Commentary: retinal waves modulate an intraretinal circuit of intrinsically photosensitive retinal ganglion cells

A commentary on
Retinal Waves Modulate an Intraretinal Circuit of Intrinsically Photosensitive Retinal Ganglion Cells

by Arroyo, D. A., Kirkby L. A., and Feller M. B. (2016). J. Neurosci. 36, 6892–6905. doi: 10. 1523/JNEUROSCI. 0572-16. 2016

In vertebrates, patterned spontaneous activity is found in many developing neuronal networks, including the retina, spinal cord, cortex, hippocampus, cochlea, and cerebellum. Both electrical and chemical synaptic transmission contribute to the propagation of patterned spontaneous activity, which is essential for refining immature neuronal circuits ( Blankenship and Feller, 2010 ). Electrical synaptic transmission relies on gap junctions for rapid intercellular communication and signal integration. Gap junctions play an important role in synchronizing neuronal activity, thus performing diverse functions within the central nervous system, which is particularly evident in the vertebrate retina. For example, these gap junction coupling networks exist among different retinal neuronal types, and the coupling strength is tightly regulated by ambient illumination, as well as circadian rhythms ( Bloomfield and Volgyi, 2009 ). Moreover, during a developmental critical period, both electrical and chemical transmission mediate patterned spontaneous activity termed retinal waves, which propagate throughout the retinal ganglion cell (RGC) layer in a wave-like manner. Among three different stages of retinal waves, stage II cholinergic waves have been vigorously studied for their underlying mechanisms and roles in visual system development, such as eye-specific segregation and retinotopic refinement of retinofugal projections ( Huberman et al., 2008 ).

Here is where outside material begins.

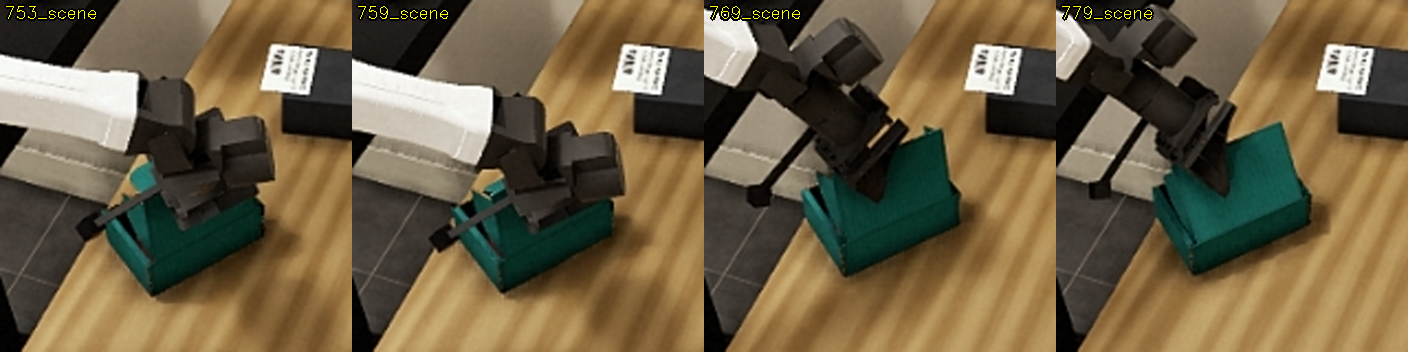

A remarkable feature of retinal waves is their robust recovery following perturbation. For example, the recovered gap junction waves are still observed in mice with blockage of stage II cholinergic waves either by pharmacological inhibition with the nicotinic acetylcholine receptor (nAChR) antagonist, dihydro-β-erythroidine (DHβE), or by genetic elimination of the β2 subunit of the nAChR ( Stacy et al., 2005 ; Sun et al., 2008 ; Stafford et al., 2009 ; Kirkby and Feller, 2013 ). Such homeostatic responses ensure the persistence of patterned spontaneous activity for proper neuronal circuit development. However, the mechanism underlying wave recovery remains unclear. Recently, one study suggested that gap junction coupling of intrinsically photosensitive retinal ganglion cells (ipRGCs) contributes to the underlying homeostatic transition from cholinergic waves to recovered gap junction waves ( Kirkby and Feller, 2013 ). In addition, another study showed that light acts through ipRGCs to modulate cholinergic waves and eye-specific segregation of RGC axons in the dorsal lateral geniculate nucleus ( Renna et al., 2011 ). This suggests that ipRGCs may regulate stage II cholinergic waves under normal circumstances, whereas disruption of cholinergic waves could modulate gap junction coupling of ipRGCs and reactivate the gap junction waves. Although evidence for this bidirectional regulation between retinal waves and ipRGCs is emerging, the mechanism underlying retinal wave modulation of ipRGCs, and whether ipRGCs contribute to early non-image-forming light sensitivity in the developing retina, remains to be established. With a combination of calcium imaging, tracer coupling and electrophysiological recordings, a recent article in The Journal of Neuroscience by Arroyo et al. (2016) demonstrated that stage II cholinergic waves modulate dopaminergic signaling, which regulates the extent of ipRGC gap junction coupling, thereby contributing to early light responses in the developing retina.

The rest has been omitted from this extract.